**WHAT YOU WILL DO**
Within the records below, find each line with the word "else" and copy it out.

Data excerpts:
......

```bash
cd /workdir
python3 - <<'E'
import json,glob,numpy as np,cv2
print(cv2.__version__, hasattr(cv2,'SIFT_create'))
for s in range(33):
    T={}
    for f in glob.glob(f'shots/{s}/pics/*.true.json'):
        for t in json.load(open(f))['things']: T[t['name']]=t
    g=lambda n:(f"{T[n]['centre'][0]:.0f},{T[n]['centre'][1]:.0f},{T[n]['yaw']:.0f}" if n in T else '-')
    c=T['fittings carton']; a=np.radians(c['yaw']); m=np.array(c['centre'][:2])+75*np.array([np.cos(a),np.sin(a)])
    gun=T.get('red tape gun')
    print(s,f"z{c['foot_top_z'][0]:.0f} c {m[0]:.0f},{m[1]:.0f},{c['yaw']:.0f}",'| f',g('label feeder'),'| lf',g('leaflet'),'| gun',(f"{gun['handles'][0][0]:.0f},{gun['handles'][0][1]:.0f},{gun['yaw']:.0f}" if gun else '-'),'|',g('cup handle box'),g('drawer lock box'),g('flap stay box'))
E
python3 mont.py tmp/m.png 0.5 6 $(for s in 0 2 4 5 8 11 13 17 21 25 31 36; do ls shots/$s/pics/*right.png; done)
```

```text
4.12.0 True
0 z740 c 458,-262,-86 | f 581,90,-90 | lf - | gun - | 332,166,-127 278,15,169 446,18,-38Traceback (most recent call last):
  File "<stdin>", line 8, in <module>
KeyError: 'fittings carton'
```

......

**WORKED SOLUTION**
    g=lambda n:(f"{T[n]['centre'][0]:.0f},{T[n]['centre'][1]:.0f},{T[n]['yaw']:.0f}" if n in T else '-')
    print(s,f"z{c['foot_top_z'][0]:.0f} c {m[0]:.0f},{m[1]:.0f},{c['yaw']:.0f}",'| f',g('label feeder'),'| lf',g('leaflet'),'| gun',(f"{gun['handles'][0][0]:.0f},{gun['handles'][0][1]:.0f},{gun['yaw']:.0f}" if gun else '-'),'|',g('cup handle box'),g('drawer lock box'),g('flap stay box'))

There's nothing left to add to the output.